Nul doute que les rencontres avec les détenus, les mariés, les personnes loin de l’Église ressourcent le diacre : “Quelle joie d’être baptisé ! La foi n’est pas une vue de l’esprit, mais une rencontre avec une personne. C’est ce que j’essaie de transmettre et cela me rend heureux”. S’il confesse que la prière des heures, telle que demandée à tous les diacres, lui demande encore des efforts, en revanche la préparation des commentaires de l’Évangile le porte. Il lit la Parole, se met en prière et à l’écoute, s’efforce d’être perméable à l’Esprit. Quand un fil rouge est trouvé, c’en est le fruit ! Le diacre travaille entre deux et trois heures à ses commentaires. Il aime lire des articles complémentaires, écouter des podcasts d’exégètes, rechercher des éléments de contexte précis. Après quatre ans de diaconat, il s’est amusé à reprendre les interventions de ses débuts. “Mais de la même façon que l’on entend jamais deux fois la même Parole de la même manière, mes anciens commentaires ne correspondent plus à ce que je souhaite partager. Ils ne résonnent plus de la même façon. La vie a changé, les circonstances aussi. L’Esprit nous parle autrement !”, assure-t-il.

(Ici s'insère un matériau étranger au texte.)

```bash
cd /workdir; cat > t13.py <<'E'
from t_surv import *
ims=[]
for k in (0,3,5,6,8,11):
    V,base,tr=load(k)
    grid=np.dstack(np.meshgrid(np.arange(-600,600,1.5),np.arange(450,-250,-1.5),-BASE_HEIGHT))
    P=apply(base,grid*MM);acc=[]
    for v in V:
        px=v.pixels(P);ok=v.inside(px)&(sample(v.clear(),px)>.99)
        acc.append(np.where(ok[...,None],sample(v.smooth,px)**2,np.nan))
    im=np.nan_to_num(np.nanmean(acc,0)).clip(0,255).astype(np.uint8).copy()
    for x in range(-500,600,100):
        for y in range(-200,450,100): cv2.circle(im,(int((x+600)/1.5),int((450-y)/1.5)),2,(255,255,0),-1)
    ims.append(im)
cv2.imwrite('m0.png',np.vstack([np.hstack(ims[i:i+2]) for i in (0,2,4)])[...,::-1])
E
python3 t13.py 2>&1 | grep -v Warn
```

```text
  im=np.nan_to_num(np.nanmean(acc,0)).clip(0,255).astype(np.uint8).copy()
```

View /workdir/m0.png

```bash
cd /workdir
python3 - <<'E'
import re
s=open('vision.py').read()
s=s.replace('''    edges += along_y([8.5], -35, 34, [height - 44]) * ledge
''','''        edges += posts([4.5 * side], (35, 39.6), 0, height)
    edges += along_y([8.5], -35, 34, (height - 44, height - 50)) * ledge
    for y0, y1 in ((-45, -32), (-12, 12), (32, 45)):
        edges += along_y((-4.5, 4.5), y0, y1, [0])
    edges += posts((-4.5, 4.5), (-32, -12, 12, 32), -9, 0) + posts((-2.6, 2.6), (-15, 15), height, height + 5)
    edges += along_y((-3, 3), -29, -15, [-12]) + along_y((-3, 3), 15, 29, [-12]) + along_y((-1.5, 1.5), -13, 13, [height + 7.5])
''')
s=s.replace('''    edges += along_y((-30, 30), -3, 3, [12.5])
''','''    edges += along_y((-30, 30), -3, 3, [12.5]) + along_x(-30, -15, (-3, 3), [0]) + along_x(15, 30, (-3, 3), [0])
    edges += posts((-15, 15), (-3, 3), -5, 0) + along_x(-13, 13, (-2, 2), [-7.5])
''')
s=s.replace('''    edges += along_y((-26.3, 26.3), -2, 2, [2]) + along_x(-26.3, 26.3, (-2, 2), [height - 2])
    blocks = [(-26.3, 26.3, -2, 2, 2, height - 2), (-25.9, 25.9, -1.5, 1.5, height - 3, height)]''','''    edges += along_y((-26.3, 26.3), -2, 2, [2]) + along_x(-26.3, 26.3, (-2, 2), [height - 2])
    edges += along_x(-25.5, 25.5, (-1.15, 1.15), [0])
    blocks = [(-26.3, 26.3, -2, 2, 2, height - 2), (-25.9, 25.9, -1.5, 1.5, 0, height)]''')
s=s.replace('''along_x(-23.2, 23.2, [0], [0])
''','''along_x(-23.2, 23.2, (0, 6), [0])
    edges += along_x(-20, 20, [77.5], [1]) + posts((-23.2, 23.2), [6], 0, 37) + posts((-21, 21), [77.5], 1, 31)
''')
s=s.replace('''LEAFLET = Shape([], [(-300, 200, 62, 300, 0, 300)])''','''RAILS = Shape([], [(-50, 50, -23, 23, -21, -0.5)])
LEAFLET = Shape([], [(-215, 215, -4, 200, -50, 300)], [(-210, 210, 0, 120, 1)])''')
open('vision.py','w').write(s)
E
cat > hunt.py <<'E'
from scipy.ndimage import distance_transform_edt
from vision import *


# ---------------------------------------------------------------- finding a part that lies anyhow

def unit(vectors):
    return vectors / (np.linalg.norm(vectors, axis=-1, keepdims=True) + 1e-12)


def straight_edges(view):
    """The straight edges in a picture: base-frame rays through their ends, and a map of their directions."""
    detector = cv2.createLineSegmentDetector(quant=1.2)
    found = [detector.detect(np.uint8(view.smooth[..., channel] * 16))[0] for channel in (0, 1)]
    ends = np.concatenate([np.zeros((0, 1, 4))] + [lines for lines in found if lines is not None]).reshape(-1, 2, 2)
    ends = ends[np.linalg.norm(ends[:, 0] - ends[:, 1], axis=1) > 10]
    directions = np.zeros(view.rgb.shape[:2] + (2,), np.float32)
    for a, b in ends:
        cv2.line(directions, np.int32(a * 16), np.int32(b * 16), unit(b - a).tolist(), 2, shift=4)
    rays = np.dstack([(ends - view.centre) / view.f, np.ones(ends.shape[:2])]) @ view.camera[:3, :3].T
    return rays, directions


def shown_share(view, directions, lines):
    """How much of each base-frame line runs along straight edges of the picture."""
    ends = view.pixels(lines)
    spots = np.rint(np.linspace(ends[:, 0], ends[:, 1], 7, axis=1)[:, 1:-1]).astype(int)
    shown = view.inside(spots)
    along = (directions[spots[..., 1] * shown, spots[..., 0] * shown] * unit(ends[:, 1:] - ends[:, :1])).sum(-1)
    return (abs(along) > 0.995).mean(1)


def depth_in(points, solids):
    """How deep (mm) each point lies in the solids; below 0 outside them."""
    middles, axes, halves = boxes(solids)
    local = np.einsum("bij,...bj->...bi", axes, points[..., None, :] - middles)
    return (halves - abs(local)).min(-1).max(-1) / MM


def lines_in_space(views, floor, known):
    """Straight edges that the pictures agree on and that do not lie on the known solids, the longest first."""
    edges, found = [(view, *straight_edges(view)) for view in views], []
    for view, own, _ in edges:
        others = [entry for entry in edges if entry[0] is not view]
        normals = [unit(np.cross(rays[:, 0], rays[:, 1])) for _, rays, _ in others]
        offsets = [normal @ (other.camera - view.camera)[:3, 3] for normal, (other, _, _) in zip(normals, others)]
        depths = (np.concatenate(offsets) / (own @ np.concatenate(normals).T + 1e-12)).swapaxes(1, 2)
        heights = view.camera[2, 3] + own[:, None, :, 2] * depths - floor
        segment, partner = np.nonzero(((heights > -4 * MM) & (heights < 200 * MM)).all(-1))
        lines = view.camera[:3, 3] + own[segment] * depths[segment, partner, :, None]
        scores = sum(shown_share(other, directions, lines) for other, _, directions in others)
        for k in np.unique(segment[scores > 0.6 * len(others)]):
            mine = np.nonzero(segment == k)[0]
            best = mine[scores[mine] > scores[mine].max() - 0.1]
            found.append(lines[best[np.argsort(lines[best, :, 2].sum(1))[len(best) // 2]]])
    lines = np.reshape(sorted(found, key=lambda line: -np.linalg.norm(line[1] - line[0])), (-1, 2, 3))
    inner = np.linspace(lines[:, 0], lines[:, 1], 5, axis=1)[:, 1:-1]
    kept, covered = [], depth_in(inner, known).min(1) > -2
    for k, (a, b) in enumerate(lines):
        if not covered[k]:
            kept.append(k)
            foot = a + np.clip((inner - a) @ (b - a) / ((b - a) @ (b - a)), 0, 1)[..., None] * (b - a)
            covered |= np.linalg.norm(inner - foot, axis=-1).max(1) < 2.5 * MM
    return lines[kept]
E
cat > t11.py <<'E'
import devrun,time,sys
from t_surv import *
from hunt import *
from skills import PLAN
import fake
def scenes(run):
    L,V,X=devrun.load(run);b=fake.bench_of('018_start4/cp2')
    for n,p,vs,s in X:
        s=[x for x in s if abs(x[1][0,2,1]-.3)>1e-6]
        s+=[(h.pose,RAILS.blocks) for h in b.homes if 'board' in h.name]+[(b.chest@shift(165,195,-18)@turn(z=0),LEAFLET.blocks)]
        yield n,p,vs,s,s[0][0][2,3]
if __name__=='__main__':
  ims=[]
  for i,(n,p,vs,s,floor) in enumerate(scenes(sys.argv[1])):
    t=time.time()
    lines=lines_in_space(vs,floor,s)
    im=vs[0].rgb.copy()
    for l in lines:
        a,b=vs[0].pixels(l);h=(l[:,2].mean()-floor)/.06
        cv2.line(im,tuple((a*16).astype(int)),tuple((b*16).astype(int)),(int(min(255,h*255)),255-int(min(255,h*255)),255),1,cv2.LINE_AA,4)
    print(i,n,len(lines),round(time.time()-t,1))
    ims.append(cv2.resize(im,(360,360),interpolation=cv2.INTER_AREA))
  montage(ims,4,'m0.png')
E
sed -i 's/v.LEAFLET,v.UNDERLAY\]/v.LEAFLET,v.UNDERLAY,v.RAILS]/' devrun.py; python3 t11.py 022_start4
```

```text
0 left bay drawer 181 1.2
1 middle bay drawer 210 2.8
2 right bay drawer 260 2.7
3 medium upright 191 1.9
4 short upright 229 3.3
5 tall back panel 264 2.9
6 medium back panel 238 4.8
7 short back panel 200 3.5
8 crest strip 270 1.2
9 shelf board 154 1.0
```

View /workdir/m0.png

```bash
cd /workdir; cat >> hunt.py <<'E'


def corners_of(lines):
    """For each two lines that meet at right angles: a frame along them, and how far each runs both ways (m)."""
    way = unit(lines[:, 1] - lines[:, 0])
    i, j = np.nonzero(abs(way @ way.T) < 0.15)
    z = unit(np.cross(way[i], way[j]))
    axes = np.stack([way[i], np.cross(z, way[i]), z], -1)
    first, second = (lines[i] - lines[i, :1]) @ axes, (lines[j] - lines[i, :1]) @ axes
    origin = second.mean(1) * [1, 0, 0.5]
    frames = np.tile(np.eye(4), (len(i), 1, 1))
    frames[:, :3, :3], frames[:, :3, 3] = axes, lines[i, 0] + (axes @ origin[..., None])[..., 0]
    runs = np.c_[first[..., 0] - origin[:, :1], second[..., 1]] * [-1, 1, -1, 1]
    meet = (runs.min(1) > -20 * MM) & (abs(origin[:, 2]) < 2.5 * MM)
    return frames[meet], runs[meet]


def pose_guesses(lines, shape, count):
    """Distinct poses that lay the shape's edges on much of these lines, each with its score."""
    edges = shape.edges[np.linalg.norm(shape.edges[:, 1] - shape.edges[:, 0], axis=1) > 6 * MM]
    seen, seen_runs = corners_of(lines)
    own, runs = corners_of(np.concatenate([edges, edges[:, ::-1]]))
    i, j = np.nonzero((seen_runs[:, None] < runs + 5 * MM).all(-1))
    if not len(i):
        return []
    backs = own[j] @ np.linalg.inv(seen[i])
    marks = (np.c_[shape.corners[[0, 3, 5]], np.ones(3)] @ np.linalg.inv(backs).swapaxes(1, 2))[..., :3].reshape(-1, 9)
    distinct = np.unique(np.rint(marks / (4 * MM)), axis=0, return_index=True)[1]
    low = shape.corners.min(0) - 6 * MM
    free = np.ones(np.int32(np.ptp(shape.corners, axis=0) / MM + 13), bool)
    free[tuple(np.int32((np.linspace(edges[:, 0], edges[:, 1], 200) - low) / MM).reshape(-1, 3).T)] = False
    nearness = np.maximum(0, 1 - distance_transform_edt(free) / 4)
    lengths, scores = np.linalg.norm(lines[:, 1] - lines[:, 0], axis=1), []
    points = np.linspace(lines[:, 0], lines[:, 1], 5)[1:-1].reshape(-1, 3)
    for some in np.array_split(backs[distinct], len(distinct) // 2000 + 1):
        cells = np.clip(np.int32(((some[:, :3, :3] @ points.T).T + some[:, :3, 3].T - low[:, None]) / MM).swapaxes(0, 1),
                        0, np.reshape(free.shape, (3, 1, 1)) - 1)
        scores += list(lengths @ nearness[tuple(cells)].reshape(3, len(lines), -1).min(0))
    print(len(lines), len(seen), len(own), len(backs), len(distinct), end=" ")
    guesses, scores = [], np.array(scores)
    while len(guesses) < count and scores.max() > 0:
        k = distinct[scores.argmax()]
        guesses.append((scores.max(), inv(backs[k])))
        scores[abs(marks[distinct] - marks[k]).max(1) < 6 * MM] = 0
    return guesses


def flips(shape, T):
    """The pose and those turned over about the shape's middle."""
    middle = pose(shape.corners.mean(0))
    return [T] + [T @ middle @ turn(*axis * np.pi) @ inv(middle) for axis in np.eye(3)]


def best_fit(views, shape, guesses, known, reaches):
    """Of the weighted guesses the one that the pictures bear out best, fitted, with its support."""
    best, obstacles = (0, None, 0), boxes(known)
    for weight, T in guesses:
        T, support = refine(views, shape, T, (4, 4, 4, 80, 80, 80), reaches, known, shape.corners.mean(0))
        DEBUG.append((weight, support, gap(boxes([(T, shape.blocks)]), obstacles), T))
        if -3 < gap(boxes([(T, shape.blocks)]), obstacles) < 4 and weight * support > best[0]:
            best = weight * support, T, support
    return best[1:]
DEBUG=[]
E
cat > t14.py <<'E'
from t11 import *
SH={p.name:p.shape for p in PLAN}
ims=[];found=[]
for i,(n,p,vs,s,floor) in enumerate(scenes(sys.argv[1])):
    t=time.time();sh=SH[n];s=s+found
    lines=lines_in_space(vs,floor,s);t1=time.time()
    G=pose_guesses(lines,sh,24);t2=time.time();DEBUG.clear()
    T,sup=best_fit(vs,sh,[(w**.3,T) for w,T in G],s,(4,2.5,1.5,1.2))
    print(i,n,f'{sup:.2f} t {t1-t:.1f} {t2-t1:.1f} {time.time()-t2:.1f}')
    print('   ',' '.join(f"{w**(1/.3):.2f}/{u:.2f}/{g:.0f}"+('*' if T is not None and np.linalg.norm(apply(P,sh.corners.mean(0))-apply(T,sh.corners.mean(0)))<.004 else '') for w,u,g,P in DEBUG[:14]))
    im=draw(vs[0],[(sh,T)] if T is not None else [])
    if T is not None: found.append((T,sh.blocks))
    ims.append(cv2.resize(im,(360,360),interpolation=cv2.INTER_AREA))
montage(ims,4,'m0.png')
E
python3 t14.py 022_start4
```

Qu’il me soit fait selon ta Parole

Pour les jours de fête ou d’anniversaire, la famille Bonnet aime partager des moments de qualité en réunissant petits et grands. Autres temps de ressources : outre les randonnées et marches en pleine nature avec son épouse, Vincent pratique le catamaran. Au cours de vingt séances chaque année, depuis ses cinquante ans, il rejoint un groupe aux Sables-d’Olonne et s’adonne de bon cœur aux joies de la voile. Un véritable exutoire. Enfin, Vincent et les trois autres diacres ordonnés le même jour que lui forment une belle fraternité, “on nous appelle les quatre mousquetaires”, s’amuse-t-il. Ils se soutiennent, partent en retraite spirituelle ensemble, évoquent leurs joies et leurs difficultés avec un autre diacre ordonné avant eux. Vincent ponctue : “il y a parfois même en Église des moments rugueux. Nous ne sommes pas parfaits, mais disponibles et présents. Pour notre ordination, nous avons choisi la phrase “Qu’il me soit fait selon ta Parole” (Luc, 1, 38). Le oui de la Vierge résonne avec la prophétie d’Isaïe (43, 1) “Je t’ai appelé par ton nom” : j’aime rappeler aux détenus qu’il n’est jamais trop tard pour dire oui”.